When his mouth captures mine, I’m so lost in this weird twilight zone where I’m getting hypnotized by a stranger who thinks he knows me, that I allow the kiss. No, that’s not right. I don’t allow it, I fucking welcome it like a breath of fresh air after a lifetime in a coal mine.

Our mouths are deadly as he takes what he wants with every lashing of his tongue against mine, every hard bite from his teeth when I try to take control. This only fuels me on, knowing that I can’t scare him with my violent needs. That I can’t hurt him with my rage.

My free hand curls into a fist, rearing back before pushing against his shoulder, not because I want him gone but because Iwant to know how far I can take this. How far he’s willing to let this crazed moment go before he walks away.

Fingers tightening right under my jaw, it’s becoming clear that he’s cutting off my air supply just enough to get my brain to kick into survival mode.

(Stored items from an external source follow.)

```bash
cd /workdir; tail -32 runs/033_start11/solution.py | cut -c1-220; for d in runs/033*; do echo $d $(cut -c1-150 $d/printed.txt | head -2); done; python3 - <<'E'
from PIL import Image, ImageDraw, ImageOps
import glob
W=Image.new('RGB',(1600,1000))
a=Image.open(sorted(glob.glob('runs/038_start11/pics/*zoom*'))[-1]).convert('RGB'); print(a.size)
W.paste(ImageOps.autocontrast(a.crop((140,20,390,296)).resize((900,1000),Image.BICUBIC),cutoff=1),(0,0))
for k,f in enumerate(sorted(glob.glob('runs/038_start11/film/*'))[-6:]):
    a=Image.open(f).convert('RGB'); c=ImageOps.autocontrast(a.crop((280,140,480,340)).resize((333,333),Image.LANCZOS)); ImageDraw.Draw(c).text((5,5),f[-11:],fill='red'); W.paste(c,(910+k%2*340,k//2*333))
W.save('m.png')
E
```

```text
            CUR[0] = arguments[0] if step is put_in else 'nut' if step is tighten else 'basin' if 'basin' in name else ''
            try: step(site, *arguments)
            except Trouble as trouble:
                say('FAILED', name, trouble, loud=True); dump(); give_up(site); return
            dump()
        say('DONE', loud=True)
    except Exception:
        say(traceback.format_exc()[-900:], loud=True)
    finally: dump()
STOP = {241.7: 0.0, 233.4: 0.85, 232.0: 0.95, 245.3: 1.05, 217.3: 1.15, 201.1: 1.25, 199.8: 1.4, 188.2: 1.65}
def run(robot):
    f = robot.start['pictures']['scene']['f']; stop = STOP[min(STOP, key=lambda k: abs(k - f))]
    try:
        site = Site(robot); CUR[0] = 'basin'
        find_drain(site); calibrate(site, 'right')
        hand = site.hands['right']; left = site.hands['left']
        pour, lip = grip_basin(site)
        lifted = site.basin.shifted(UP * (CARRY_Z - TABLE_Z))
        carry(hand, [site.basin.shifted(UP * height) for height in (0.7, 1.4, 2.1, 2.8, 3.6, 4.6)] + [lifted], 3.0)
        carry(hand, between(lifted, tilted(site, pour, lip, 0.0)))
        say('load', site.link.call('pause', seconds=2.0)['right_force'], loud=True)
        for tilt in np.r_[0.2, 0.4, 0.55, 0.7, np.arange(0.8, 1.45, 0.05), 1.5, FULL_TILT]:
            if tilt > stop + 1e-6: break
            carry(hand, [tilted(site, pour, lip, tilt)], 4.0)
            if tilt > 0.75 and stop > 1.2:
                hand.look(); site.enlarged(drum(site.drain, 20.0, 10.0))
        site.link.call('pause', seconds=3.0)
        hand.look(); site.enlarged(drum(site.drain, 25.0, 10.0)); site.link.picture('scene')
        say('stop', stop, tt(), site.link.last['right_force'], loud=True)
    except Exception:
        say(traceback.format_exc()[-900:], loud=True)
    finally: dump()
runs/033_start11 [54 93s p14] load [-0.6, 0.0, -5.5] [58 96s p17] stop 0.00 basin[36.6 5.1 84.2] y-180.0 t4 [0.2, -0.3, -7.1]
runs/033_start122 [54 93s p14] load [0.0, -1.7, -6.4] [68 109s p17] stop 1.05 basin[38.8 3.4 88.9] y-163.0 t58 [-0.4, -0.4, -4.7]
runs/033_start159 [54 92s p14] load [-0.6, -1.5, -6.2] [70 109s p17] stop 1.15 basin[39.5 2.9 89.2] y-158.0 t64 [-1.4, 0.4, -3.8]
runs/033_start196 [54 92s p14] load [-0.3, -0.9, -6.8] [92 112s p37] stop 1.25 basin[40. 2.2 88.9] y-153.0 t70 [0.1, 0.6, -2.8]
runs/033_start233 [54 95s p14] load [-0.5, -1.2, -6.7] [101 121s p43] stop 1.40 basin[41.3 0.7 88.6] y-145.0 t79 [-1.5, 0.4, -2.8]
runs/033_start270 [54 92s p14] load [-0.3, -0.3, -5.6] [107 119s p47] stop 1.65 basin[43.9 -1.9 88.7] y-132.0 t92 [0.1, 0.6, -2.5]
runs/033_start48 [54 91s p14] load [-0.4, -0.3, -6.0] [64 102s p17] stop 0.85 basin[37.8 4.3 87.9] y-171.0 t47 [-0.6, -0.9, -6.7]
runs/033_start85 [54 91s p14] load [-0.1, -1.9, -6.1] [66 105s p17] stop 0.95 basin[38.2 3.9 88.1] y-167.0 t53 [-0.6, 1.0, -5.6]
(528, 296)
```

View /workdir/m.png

Adrenaline releases in my bloodstream and my body freezes. My entire body, that is, except for my mouth. The same mouth that, instead of stopping this ridiculous kiss, ups the stakes, trapping his bottom lip between my teeth and biting, hard, until skin breaks and blood coats my tongue.

We both moan, the coppery taste like a burst of vivid colors in an otherwise black and white television show.

I’m so fucking turned on, I don’t realize my knife is still threatening his groin, or that the thumping outside is no longer from the music, but someone banging for us to get the fuck out of here. We just can’t be bothered to care as we fuck each other using only our mouths, letting our bodies predict what this could feel like if we were flesh to flesh and he fucked every hole I had.